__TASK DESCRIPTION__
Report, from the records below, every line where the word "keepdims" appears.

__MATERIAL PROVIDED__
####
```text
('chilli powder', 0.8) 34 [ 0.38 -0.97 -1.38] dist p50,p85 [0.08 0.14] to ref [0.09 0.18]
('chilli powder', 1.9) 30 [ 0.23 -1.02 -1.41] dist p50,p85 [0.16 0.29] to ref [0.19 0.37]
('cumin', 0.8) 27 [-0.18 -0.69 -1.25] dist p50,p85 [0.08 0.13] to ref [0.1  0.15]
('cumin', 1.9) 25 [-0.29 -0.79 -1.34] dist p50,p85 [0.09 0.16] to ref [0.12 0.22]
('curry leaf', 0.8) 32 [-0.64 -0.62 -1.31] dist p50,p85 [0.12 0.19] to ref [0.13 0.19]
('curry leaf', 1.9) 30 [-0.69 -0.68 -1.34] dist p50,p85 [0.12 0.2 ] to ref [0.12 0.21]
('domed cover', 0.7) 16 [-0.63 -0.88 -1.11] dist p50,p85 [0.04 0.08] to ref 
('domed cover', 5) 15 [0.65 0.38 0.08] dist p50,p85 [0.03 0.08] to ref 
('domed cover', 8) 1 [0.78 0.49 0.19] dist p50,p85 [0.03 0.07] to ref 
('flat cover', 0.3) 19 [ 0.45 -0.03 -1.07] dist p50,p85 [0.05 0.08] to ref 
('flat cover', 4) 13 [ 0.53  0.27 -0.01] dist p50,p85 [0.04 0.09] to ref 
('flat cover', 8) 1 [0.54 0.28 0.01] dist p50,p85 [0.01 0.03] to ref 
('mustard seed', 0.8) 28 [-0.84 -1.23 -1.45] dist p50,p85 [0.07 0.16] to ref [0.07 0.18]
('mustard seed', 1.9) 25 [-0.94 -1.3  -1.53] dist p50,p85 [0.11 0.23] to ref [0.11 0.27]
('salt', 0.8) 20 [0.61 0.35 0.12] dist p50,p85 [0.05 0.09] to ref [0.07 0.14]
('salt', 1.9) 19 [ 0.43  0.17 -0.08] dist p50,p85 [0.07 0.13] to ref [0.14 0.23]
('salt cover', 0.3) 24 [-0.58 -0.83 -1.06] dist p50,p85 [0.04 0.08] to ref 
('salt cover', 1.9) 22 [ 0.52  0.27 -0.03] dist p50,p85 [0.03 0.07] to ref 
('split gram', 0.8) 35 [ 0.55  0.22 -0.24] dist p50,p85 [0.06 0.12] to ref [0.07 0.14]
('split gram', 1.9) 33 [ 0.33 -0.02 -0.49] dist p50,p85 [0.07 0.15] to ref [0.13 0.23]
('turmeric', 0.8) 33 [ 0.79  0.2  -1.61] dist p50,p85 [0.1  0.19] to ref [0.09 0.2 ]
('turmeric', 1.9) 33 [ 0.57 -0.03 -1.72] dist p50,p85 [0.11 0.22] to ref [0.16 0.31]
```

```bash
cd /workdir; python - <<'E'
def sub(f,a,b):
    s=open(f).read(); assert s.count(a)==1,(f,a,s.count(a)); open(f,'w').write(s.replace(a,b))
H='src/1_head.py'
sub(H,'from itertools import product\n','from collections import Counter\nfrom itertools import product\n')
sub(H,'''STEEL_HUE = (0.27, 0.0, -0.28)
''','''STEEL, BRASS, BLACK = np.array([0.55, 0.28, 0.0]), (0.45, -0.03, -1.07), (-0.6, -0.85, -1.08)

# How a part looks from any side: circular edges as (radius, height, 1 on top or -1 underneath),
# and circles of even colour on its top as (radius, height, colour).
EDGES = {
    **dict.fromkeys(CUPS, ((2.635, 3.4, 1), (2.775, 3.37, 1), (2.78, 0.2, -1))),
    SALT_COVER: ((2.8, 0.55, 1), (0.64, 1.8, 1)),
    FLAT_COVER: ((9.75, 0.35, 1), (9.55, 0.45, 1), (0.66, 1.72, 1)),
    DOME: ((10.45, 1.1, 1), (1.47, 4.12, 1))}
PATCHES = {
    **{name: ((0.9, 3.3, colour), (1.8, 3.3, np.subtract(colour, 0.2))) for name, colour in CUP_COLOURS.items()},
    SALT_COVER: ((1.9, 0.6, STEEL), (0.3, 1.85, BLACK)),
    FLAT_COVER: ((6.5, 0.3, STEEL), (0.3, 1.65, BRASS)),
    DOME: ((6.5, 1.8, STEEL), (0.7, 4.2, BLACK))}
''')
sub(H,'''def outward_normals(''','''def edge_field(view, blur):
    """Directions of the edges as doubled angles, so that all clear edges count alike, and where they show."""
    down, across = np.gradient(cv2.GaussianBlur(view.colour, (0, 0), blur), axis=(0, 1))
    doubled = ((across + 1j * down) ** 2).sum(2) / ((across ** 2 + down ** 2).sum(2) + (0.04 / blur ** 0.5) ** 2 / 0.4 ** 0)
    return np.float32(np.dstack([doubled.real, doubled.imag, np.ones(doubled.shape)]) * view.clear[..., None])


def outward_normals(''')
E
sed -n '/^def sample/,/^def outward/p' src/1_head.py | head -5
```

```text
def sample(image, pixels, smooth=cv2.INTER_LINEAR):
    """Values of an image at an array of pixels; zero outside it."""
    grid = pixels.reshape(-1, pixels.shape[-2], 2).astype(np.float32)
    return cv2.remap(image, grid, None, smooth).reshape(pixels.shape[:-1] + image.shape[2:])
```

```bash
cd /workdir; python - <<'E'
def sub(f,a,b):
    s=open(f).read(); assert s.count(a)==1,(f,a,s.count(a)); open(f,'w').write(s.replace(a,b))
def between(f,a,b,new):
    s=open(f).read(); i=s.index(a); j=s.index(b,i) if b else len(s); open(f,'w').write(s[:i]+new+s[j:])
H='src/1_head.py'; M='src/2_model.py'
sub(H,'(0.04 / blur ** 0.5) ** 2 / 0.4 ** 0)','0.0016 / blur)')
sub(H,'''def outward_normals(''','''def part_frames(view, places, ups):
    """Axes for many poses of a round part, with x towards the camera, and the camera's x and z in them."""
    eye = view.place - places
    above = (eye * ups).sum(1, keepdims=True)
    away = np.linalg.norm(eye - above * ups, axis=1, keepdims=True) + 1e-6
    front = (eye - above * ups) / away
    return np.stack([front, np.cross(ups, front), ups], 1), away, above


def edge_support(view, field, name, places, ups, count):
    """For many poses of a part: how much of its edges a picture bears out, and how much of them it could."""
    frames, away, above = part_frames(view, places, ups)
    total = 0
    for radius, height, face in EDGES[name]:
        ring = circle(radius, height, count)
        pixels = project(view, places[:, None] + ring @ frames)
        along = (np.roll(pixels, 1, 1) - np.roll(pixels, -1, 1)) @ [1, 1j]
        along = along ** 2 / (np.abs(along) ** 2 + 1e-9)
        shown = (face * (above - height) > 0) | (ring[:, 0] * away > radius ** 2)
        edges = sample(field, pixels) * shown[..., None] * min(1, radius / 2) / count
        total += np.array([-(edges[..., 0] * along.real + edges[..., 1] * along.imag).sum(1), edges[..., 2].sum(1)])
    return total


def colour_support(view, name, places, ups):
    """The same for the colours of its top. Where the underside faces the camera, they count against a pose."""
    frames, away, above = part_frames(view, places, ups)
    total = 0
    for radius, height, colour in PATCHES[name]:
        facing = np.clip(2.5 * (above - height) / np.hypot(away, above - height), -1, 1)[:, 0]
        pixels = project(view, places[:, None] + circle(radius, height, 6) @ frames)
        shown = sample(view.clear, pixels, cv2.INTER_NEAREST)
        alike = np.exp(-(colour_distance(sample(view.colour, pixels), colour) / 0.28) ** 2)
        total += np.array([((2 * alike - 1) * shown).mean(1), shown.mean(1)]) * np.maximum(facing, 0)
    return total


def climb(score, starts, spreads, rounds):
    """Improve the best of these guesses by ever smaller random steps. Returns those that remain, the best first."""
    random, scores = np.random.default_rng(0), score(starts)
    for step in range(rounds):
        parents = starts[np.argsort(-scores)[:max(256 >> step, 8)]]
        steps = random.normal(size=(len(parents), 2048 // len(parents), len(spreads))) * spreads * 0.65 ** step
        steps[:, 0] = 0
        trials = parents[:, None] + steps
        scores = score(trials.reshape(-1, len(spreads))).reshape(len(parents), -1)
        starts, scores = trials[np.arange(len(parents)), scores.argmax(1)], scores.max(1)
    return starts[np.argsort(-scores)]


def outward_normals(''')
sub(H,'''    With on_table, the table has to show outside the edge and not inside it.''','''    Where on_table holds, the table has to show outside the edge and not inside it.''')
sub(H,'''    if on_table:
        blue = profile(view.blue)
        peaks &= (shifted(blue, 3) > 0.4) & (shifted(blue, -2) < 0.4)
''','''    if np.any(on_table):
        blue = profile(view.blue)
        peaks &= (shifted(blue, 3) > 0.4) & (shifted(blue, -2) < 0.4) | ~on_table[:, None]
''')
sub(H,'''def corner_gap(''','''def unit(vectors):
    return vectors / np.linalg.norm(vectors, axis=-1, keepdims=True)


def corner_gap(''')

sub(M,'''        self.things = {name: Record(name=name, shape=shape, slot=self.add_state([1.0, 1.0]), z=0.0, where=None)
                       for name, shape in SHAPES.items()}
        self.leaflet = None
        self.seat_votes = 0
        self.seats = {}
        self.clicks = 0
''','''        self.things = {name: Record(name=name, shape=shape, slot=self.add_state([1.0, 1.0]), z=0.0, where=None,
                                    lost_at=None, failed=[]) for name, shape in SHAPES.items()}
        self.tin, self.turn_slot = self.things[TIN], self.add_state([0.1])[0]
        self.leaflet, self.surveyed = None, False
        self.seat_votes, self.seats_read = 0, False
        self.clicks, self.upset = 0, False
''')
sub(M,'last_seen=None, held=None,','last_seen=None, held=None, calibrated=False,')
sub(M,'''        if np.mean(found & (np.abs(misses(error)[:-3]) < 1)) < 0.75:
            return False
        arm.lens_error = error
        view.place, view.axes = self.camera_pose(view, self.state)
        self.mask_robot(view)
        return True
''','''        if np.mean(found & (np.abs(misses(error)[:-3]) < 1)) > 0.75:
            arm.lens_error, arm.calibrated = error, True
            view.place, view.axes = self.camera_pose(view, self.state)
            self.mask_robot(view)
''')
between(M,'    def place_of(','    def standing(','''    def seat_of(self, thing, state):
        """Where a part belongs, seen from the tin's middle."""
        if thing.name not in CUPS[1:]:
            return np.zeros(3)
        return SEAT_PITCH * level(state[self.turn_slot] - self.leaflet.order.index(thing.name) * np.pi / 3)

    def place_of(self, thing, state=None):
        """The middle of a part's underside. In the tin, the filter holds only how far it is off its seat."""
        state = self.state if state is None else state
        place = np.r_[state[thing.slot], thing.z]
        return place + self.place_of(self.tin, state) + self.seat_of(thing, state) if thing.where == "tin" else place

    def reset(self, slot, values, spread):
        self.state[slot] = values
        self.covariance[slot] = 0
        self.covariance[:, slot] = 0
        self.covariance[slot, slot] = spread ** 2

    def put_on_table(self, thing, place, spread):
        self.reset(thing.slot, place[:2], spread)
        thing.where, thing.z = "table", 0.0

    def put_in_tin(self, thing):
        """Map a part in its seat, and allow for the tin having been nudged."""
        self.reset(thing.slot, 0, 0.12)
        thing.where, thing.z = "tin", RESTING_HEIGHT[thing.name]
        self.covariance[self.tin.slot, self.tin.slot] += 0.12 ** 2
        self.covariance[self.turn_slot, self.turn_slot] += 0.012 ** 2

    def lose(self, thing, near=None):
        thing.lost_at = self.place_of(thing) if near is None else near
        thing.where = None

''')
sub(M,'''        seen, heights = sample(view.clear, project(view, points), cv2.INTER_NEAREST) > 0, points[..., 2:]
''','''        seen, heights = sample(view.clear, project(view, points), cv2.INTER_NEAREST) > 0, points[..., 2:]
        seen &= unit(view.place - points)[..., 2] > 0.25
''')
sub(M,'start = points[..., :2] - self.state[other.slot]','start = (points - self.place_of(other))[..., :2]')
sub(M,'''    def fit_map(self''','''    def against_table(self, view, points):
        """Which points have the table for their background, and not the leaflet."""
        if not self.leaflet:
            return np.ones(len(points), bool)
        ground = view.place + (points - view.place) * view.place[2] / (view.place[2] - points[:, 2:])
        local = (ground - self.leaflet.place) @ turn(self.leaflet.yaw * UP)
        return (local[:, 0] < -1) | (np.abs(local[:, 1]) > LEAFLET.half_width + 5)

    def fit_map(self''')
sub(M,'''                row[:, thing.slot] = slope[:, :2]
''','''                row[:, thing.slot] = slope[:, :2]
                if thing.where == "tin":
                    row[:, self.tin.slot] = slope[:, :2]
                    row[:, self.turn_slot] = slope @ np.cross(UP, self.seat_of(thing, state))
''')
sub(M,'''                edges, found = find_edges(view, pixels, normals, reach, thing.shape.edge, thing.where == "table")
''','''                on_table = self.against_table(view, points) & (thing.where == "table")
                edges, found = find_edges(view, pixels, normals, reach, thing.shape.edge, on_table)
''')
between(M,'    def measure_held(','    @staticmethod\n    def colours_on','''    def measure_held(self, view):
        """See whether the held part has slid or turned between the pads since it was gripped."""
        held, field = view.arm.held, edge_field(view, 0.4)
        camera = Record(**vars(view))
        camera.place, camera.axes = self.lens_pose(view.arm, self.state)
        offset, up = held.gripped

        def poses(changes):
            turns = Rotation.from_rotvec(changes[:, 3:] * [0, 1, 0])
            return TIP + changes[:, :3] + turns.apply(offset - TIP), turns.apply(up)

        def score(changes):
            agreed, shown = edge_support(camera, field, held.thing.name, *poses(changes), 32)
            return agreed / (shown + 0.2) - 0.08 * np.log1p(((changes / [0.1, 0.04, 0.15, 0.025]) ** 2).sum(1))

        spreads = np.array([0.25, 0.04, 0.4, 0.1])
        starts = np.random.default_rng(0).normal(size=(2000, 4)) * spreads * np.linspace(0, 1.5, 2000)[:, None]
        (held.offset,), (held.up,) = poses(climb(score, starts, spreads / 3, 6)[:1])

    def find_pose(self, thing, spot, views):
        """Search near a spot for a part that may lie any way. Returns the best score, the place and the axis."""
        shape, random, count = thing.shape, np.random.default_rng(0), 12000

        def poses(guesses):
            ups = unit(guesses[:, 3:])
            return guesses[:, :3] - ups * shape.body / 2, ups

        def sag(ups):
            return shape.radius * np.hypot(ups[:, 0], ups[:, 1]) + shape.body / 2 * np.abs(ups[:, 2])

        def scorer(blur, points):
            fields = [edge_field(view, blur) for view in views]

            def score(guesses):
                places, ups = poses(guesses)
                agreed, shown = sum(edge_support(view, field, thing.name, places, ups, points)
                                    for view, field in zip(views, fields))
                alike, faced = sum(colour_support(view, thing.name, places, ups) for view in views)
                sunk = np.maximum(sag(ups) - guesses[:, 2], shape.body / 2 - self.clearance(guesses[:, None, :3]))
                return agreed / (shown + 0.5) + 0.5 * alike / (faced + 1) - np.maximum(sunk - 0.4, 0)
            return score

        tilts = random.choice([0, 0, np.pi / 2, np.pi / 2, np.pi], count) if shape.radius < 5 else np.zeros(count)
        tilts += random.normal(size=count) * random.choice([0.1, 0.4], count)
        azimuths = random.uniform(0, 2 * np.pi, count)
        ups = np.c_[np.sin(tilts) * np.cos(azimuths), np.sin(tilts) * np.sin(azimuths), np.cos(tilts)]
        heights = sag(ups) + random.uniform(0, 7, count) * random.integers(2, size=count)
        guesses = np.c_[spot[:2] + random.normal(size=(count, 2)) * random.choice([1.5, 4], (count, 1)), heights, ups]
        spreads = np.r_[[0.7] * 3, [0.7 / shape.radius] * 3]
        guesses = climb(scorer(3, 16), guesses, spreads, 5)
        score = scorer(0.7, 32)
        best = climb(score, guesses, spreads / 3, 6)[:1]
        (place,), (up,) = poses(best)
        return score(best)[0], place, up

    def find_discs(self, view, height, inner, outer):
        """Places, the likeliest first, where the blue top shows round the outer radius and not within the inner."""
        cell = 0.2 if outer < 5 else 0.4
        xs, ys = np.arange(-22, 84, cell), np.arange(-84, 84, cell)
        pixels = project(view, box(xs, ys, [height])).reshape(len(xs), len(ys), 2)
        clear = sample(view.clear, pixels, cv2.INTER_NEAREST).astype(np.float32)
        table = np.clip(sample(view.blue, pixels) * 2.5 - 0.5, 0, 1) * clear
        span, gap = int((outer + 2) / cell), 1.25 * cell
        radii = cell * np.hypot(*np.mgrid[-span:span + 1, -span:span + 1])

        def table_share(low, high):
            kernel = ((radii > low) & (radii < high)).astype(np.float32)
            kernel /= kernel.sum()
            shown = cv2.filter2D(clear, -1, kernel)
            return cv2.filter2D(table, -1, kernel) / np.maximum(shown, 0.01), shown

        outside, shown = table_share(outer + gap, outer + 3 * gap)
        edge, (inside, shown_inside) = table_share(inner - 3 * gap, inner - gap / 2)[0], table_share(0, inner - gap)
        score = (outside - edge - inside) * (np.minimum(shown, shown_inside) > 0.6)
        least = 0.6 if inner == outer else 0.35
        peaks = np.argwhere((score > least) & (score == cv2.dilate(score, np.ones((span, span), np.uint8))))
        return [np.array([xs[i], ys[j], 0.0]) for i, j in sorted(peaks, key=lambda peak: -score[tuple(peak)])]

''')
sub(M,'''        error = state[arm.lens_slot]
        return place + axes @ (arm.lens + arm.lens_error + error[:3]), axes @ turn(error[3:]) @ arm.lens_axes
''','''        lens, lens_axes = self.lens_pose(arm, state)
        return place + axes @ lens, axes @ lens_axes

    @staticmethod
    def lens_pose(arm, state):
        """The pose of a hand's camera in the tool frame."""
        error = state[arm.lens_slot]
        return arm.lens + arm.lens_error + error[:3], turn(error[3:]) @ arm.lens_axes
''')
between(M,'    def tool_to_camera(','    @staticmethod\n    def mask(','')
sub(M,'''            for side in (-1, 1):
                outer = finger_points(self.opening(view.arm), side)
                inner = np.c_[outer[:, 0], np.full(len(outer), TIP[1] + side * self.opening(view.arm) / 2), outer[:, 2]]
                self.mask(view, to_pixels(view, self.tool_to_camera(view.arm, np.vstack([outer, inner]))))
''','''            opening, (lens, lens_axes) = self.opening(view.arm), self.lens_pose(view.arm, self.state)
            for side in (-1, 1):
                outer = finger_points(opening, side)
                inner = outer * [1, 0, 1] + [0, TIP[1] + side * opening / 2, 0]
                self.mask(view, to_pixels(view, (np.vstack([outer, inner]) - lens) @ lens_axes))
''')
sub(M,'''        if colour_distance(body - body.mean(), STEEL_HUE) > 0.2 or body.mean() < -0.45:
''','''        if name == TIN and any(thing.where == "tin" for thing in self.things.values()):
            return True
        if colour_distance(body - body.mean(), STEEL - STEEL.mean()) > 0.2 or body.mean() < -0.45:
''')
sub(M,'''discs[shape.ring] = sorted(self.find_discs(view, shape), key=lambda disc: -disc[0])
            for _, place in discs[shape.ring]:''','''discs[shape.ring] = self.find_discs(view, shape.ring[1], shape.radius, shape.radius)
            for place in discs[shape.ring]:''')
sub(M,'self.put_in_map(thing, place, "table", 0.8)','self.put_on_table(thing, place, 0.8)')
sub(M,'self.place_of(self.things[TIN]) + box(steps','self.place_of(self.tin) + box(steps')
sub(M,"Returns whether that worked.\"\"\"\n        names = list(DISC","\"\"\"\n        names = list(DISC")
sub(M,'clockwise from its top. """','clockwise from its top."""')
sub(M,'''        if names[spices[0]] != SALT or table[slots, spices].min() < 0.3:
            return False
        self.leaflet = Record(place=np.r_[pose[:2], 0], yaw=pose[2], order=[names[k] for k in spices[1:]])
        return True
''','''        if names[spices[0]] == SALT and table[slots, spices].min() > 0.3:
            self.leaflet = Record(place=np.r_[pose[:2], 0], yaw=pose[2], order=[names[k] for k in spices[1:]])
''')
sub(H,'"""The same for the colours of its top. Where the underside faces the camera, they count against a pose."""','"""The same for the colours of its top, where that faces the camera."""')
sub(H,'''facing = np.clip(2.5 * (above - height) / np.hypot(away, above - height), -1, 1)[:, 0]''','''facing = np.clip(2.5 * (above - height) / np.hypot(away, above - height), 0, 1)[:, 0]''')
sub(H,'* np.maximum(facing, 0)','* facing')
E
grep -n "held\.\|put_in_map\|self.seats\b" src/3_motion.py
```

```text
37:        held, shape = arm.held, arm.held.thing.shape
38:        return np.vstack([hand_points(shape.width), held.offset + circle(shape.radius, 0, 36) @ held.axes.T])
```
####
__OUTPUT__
    above = (eye * ups).sum(1, keepdims=True)
    away = np.linalg.norm(eye - above * ups, axis=1, keepdims=True) + 1e-6
    return vectors / np.linalg.norm(vectors, axis=-1, keepdims=True)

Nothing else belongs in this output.